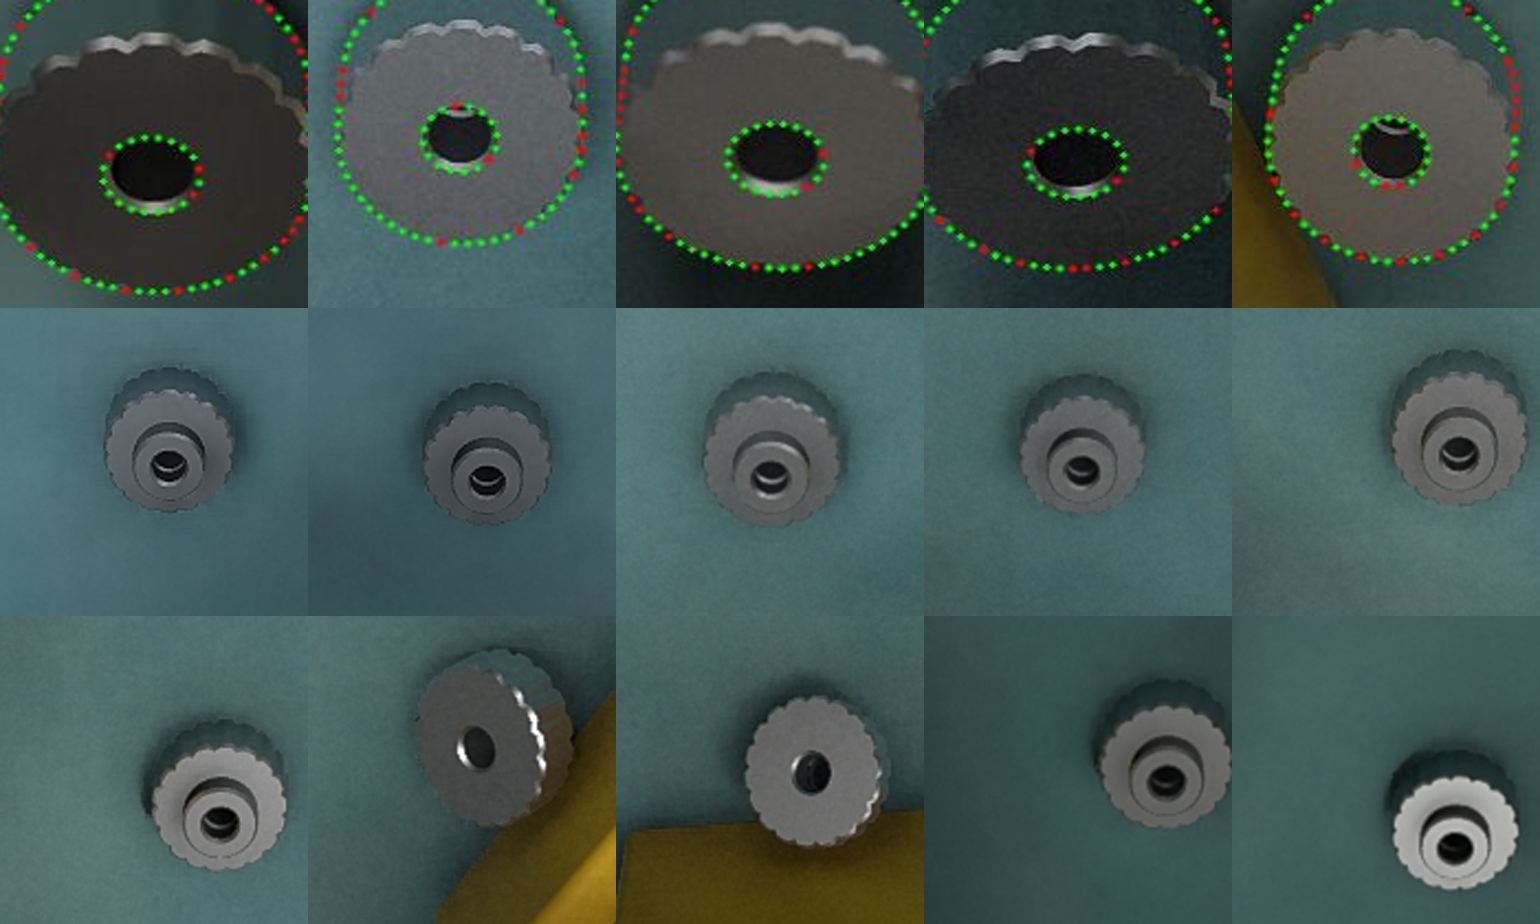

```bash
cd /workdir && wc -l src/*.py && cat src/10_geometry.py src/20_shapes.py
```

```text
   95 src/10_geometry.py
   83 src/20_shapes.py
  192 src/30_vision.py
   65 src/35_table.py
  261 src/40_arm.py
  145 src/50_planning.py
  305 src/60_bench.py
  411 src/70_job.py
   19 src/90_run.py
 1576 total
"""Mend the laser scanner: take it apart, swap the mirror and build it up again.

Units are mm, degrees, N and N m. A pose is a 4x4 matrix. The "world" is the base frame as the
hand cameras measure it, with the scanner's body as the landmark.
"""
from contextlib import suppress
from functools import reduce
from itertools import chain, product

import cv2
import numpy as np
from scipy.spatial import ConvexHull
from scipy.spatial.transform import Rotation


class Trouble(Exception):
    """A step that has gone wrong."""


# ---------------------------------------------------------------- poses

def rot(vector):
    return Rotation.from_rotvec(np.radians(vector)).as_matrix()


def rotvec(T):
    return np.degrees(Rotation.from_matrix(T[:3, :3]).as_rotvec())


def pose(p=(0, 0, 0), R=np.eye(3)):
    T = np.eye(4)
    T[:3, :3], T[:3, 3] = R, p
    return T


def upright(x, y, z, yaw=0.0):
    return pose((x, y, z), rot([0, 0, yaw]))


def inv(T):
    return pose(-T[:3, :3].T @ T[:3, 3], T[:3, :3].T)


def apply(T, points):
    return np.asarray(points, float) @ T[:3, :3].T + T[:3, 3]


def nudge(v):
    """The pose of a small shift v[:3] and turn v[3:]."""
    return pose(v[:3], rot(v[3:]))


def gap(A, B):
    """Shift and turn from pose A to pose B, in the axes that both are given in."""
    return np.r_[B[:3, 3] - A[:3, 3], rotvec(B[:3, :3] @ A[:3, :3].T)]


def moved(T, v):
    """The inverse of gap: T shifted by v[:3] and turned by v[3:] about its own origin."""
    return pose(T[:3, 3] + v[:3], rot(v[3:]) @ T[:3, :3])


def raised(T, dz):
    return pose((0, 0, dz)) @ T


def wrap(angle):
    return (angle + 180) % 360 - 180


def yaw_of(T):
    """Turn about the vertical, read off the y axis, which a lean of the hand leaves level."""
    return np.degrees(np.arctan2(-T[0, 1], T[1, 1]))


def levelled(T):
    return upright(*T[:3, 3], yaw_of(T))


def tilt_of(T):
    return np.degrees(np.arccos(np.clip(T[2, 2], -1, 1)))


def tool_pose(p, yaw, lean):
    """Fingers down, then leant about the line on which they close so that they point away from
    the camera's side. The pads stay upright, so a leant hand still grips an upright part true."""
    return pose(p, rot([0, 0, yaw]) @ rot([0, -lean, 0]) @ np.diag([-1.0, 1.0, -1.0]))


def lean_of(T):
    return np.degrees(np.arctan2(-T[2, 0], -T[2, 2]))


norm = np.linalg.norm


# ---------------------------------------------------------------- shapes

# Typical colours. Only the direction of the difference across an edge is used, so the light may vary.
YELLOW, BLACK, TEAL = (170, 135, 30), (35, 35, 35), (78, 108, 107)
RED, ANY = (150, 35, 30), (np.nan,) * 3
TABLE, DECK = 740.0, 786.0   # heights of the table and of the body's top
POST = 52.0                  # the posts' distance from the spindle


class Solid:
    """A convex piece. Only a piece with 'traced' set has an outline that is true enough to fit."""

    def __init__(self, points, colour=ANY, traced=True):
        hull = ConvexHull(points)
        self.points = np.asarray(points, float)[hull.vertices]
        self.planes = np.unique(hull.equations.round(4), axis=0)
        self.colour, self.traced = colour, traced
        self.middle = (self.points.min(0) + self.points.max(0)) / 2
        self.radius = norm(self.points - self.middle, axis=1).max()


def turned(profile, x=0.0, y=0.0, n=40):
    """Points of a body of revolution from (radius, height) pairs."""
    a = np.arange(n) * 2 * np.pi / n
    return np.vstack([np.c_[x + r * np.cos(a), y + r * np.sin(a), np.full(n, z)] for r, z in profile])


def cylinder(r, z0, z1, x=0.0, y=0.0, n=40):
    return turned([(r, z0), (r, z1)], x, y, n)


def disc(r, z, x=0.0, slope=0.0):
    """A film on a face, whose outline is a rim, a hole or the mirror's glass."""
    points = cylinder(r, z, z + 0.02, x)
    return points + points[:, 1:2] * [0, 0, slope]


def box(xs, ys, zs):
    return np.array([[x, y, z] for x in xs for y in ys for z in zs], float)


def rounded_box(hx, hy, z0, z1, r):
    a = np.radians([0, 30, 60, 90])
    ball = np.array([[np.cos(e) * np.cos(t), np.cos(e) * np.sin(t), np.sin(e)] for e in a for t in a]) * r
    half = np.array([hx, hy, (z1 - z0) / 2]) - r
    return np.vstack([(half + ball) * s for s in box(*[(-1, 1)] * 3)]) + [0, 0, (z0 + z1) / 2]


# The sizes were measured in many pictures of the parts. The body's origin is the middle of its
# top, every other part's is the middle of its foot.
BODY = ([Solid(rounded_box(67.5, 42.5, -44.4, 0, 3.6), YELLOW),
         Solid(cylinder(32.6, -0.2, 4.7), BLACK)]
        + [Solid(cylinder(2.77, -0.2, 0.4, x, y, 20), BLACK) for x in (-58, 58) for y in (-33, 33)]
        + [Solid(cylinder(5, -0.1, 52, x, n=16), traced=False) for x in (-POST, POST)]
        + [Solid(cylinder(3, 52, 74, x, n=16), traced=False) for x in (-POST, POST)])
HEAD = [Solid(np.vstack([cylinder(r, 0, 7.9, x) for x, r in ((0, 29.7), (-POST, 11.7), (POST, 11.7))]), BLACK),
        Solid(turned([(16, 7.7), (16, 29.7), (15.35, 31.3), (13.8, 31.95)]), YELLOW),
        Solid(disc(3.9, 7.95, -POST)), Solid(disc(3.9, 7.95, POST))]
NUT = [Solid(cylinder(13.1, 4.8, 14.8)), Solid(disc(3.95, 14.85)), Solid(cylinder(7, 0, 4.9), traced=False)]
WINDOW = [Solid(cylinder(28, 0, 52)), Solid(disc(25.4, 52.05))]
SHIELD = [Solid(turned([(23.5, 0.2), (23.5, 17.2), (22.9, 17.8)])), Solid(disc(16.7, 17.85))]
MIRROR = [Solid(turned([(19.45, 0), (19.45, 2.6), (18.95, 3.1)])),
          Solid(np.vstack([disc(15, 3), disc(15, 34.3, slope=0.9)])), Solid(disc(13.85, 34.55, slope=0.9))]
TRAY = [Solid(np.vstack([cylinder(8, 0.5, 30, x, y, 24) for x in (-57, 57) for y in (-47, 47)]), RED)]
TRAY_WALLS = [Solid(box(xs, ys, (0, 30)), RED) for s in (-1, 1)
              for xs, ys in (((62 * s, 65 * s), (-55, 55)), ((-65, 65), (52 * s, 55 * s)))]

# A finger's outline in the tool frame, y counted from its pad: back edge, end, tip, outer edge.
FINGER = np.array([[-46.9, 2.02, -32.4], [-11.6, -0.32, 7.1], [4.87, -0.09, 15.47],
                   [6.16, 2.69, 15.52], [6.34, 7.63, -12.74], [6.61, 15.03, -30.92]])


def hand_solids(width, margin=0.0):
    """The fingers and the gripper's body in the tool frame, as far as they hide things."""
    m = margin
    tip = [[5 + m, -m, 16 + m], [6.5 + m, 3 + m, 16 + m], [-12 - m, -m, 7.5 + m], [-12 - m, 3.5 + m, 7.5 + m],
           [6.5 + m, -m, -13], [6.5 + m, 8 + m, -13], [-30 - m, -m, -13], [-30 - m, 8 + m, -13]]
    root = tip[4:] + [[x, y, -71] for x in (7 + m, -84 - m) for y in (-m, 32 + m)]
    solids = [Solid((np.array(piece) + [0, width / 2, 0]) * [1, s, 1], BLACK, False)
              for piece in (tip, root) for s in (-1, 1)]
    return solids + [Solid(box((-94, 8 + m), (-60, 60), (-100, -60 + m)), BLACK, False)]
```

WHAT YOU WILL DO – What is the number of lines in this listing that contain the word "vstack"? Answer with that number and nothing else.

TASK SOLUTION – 5